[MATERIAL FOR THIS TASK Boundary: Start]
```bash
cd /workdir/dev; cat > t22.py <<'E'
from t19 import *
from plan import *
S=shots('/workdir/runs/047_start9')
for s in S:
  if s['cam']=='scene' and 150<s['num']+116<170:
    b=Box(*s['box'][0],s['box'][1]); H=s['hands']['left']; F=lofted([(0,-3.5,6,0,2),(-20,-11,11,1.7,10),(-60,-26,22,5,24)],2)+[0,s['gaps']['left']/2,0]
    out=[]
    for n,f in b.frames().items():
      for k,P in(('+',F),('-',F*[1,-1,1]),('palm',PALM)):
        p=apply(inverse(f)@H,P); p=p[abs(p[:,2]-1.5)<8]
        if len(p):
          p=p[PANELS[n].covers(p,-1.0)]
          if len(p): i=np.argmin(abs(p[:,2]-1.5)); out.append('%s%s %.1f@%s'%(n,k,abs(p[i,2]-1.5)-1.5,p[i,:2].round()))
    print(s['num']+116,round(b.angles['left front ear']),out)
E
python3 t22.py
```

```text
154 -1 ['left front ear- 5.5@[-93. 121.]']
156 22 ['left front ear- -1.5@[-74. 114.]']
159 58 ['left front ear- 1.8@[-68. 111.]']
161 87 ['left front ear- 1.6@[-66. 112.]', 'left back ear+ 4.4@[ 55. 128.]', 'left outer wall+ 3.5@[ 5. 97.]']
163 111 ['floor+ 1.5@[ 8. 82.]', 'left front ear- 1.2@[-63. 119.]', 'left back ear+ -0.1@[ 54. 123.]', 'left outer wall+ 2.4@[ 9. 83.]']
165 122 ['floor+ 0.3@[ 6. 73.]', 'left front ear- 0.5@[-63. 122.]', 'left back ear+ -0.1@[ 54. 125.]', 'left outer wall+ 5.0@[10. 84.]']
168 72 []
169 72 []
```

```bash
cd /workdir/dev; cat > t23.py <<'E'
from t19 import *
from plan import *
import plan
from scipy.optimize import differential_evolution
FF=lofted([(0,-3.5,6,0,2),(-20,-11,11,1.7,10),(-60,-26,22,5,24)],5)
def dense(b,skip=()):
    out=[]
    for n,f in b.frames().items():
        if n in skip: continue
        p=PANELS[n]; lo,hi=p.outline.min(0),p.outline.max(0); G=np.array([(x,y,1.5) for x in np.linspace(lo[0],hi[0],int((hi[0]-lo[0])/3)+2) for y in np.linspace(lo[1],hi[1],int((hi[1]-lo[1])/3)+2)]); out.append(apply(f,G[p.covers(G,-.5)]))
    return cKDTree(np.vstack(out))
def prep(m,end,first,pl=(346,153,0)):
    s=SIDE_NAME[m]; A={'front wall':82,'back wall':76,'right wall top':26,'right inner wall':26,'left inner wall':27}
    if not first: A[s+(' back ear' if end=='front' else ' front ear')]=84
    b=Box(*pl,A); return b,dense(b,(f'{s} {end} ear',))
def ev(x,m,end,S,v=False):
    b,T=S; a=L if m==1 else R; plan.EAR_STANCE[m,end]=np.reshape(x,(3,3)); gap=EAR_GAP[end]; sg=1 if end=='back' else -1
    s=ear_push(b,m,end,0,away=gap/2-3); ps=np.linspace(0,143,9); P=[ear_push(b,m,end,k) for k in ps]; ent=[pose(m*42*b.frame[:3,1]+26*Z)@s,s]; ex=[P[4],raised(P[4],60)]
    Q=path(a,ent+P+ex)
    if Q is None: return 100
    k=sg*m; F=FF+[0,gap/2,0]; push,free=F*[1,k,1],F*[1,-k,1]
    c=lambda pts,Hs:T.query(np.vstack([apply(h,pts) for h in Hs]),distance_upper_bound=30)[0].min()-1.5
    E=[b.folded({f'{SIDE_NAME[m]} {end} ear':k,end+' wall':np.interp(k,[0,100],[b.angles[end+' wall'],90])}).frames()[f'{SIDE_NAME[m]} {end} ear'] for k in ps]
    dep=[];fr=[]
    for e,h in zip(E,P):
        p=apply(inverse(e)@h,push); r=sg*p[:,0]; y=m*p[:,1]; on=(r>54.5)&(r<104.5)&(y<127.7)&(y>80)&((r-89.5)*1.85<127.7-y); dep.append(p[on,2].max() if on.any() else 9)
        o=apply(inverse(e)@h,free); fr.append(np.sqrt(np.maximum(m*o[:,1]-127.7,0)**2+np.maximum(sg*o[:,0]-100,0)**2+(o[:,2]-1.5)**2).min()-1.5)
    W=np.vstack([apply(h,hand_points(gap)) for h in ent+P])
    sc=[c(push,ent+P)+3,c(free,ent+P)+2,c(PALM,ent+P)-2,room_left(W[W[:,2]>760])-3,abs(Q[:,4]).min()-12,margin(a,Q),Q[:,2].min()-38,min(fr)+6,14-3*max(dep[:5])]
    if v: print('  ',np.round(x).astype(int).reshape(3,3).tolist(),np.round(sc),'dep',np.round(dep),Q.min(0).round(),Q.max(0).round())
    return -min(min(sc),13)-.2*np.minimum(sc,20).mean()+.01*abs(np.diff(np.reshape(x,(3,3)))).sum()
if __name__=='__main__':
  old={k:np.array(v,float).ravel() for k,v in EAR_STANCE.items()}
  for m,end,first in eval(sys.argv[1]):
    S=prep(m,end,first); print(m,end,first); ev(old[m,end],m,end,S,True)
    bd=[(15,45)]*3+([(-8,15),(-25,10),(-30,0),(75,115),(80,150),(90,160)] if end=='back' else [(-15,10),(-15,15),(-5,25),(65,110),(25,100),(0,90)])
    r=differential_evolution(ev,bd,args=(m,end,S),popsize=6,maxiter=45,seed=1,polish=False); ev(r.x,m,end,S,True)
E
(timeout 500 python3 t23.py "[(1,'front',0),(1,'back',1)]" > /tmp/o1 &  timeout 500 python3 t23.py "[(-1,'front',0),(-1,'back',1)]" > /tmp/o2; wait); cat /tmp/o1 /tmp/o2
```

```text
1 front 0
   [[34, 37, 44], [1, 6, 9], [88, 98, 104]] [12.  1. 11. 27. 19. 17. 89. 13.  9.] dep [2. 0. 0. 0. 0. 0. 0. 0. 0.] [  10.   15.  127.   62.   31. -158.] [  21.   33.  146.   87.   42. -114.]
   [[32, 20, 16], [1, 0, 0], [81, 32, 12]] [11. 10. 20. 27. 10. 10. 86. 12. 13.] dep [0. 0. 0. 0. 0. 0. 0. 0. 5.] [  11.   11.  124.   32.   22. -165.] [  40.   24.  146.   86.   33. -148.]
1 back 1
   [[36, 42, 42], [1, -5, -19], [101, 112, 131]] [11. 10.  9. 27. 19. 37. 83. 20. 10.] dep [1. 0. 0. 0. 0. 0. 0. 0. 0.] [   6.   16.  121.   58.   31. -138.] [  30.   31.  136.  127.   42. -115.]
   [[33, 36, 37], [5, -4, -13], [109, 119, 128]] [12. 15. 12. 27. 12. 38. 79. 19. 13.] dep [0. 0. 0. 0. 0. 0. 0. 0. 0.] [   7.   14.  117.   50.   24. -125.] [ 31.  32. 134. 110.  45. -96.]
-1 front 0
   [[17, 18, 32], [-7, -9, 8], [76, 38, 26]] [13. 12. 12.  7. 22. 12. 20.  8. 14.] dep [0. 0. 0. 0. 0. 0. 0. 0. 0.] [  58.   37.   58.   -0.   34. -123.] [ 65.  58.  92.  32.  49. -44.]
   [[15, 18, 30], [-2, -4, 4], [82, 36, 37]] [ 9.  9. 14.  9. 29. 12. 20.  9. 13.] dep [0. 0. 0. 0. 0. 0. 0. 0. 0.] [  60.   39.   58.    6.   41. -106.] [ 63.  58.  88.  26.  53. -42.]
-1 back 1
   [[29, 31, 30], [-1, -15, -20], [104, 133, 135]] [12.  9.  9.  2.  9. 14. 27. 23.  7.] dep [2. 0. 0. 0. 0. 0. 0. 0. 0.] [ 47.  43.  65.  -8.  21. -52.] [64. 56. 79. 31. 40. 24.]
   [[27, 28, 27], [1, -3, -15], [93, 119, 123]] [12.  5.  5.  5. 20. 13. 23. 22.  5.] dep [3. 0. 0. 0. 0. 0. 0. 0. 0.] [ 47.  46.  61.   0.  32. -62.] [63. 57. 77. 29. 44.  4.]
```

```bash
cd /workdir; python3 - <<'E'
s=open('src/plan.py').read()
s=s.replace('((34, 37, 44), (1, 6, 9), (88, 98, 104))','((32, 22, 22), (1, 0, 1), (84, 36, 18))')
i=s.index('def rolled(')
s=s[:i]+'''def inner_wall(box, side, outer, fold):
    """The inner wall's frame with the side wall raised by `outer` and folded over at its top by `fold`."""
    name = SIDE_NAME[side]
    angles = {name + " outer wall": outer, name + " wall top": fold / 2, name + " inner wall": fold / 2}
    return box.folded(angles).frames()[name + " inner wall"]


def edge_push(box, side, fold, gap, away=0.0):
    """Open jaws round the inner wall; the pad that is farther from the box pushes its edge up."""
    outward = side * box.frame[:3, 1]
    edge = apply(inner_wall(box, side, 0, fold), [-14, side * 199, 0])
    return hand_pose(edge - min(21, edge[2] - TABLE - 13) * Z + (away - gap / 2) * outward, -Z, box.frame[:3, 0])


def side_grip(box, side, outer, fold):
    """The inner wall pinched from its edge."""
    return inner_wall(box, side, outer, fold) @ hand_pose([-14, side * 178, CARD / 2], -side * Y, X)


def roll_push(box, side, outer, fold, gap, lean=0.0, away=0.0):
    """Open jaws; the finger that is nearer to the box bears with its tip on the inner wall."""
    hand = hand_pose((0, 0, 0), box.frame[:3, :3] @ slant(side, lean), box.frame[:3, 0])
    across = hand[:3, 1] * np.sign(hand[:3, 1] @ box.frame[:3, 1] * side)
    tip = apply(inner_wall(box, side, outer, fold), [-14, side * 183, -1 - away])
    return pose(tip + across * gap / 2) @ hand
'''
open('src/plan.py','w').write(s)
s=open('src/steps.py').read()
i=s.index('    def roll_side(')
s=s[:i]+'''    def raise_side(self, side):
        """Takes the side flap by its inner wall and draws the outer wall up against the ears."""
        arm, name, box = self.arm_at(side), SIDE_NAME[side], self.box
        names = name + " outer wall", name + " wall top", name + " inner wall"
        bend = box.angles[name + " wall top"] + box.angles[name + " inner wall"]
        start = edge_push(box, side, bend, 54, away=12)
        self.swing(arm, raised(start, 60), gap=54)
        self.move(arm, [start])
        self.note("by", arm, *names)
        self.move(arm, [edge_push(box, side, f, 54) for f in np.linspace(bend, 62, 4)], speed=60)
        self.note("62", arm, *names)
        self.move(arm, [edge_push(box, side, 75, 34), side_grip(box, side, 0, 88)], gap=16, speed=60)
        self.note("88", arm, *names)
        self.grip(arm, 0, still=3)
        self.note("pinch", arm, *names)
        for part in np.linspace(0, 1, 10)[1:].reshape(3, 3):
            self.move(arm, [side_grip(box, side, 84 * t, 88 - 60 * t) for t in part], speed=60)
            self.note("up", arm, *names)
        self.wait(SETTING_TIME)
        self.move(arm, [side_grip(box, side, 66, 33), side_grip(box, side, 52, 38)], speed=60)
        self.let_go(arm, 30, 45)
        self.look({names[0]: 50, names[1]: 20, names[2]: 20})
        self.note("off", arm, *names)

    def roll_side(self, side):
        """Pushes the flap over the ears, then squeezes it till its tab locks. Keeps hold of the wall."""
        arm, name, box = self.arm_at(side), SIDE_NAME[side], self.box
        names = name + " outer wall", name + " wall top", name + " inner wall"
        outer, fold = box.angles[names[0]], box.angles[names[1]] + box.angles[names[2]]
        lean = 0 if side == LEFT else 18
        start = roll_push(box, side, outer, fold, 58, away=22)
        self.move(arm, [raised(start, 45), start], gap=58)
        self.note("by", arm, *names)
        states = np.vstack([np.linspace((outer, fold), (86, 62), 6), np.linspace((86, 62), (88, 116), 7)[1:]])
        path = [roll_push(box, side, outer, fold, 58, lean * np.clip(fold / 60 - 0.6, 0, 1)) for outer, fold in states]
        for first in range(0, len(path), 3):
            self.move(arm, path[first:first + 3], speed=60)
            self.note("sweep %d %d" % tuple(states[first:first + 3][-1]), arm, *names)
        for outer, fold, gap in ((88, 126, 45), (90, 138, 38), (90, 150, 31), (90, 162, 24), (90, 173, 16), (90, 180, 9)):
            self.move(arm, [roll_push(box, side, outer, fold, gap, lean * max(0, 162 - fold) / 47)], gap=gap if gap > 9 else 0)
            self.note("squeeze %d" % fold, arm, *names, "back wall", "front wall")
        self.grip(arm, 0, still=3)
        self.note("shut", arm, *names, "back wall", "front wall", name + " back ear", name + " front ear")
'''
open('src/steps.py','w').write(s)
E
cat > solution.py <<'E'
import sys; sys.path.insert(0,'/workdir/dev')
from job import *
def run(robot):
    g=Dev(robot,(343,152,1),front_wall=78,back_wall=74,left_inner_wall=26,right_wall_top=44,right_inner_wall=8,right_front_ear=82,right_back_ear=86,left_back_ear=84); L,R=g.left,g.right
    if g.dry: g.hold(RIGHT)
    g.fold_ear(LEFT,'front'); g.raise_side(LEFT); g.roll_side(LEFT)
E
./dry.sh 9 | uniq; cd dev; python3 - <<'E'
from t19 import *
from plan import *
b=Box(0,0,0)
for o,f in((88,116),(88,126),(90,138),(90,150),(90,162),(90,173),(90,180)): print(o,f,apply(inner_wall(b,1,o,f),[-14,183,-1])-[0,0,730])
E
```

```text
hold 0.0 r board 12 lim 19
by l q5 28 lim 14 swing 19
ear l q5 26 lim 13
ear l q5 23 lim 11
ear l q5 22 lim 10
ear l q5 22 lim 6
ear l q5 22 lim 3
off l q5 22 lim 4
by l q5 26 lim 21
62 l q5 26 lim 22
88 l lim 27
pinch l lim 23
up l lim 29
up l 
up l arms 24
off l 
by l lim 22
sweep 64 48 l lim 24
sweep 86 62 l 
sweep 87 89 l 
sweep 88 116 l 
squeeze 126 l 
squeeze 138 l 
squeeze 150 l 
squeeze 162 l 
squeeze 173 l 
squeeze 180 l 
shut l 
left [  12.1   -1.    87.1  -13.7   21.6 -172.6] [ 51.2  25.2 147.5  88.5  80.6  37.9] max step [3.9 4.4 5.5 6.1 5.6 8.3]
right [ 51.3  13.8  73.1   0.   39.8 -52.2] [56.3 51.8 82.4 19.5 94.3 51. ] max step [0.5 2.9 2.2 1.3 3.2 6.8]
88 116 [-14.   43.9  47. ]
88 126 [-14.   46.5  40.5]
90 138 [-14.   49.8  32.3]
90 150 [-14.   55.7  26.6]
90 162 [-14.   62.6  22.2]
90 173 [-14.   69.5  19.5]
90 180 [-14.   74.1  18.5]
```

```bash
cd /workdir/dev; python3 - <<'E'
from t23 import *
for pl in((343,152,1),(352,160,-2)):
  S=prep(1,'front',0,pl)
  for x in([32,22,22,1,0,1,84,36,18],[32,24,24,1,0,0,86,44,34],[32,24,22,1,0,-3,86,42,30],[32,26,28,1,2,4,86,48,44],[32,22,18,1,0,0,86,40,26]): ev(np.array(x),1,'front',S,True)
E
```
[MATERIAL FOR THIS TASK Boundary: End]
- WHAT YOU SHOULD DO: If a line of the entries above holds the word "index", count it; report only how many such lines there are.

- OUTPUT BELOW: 2